TIER REIT (NYSE: TIER) and Mack Cali Realty (NYSE:CLI) are both small-cap finance companies, but which is the superior investment? We will compare the two businesses based on the strength of their risk, earnings, profitability, dividends, analyst recommendations, valuation and institutional ownership.
TIER REIT pays an annual dividend of $0.72 per share and has a dividend yield of 3.8%. Mack Cali Realty pays an annual dividend of $0.80 per share and has a dividend yield of 4.1%. TIER REIT pays out 39.6% of its earnings in the form of a dividend. Mack Cali Realty pays out 347.8% of its earnings in the form of a dividend, suggesting it may not have sufficient earnings to cover its dividend payment in the future. TIER REIT has increased its dividend for 2 consecutive years and Mack Cali Realty has increased its dividend for 2 consecutive years.
58.7% of TIER REIT shares are owned by institutional investors. Comparatively, 99.1% of Mack Cali Realty shares are owned by institutional investors. 1.2% of TIER REIT shares are owned by insiders. Comparatively, 6.8% of Mack Cali Realty shares are owned by insiders. Strong institutional ownership is an indication that hedge funds, large money managers and endowments believe a stock is poised for long-term growth.
Earnings & Valuation
This table compares TIER REIT and Mack Cali Realty’s gross revenue, earnings per share and valuation.
|Gross Revenue||Price/Sales Ratio||Net Income||Earnings Per Share||Price/Earnings Ratio|
|TIER REIT||$242.82 million||3.71||-$29.41 million||$1.82||10.34|
|Mack Cali Realty||$613.40 million||2.88||$117.22 million||$0.23||85.31|
Mack Cali Realty has higher revenue and earnings than TIER REIT. TIER REIT is trading at a lower price-to-earnings ratio than Mack Cali Realty, indicating that it is currently the more affordable of the two stocks.

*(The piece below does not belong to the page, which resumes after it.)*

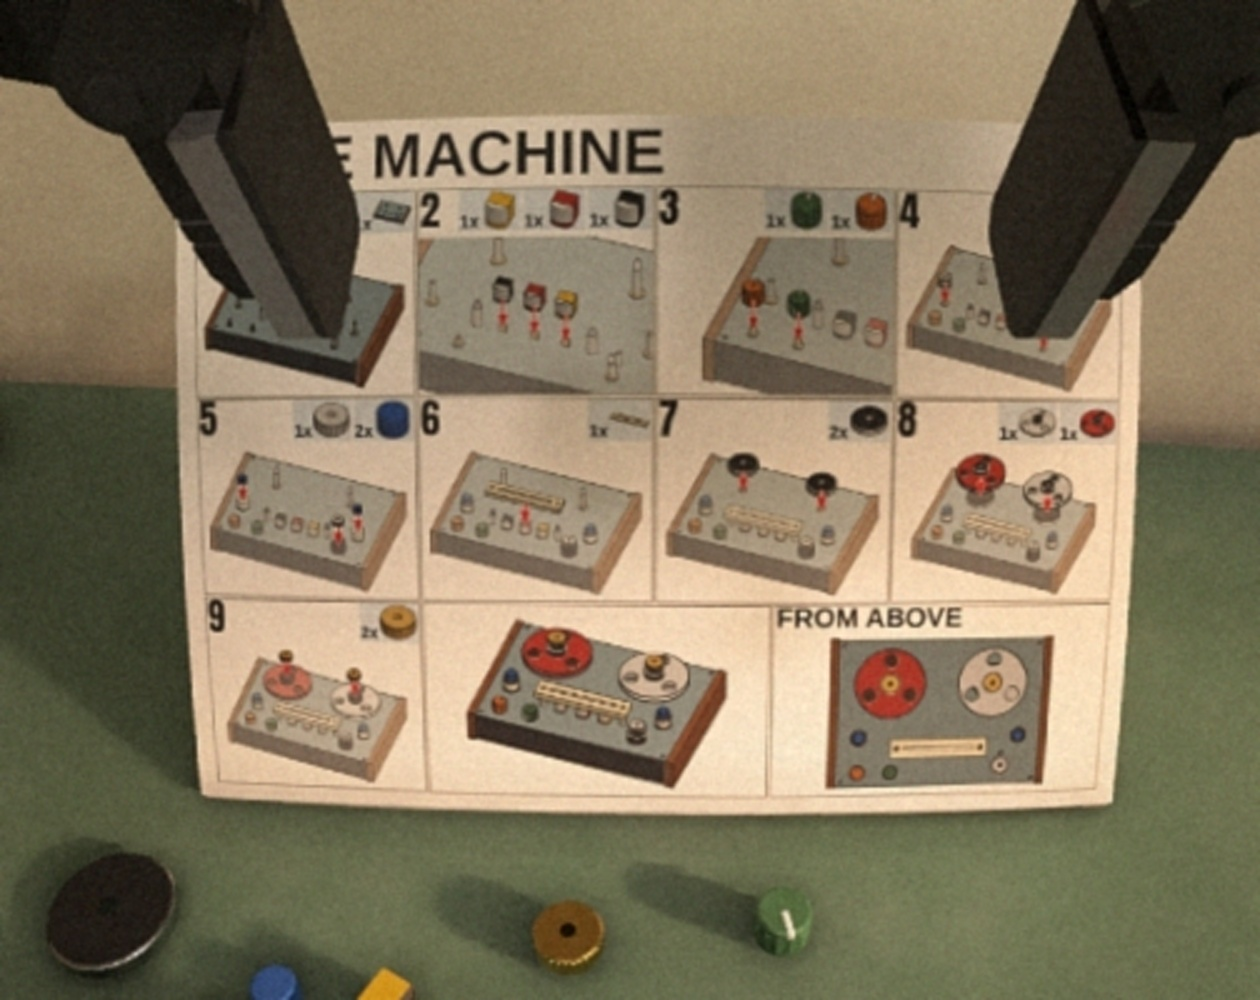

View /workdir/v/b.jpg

This is a summary of recent ratings and price targets for TIER REIT and Mack Cali Realty, as provided by MarketBeat.
|Sell Ratings||Hold Ratings||Buy Ratings||Strong Buy Ratings||Rating Score|
|Mack Cali Realty||2||2||2||0||2.00|
TIER REIT presently has a consensus price target of $21.00, indicating a potential upside of 11.58%. Mack Cali Realty has a consensus price target of $27.17, indicating a potential upside of 38.46%. Given Mack Cali Realty’s higher possible upside, analysts clearly believe Mack Cali Realty is more favorable than TIER REIT.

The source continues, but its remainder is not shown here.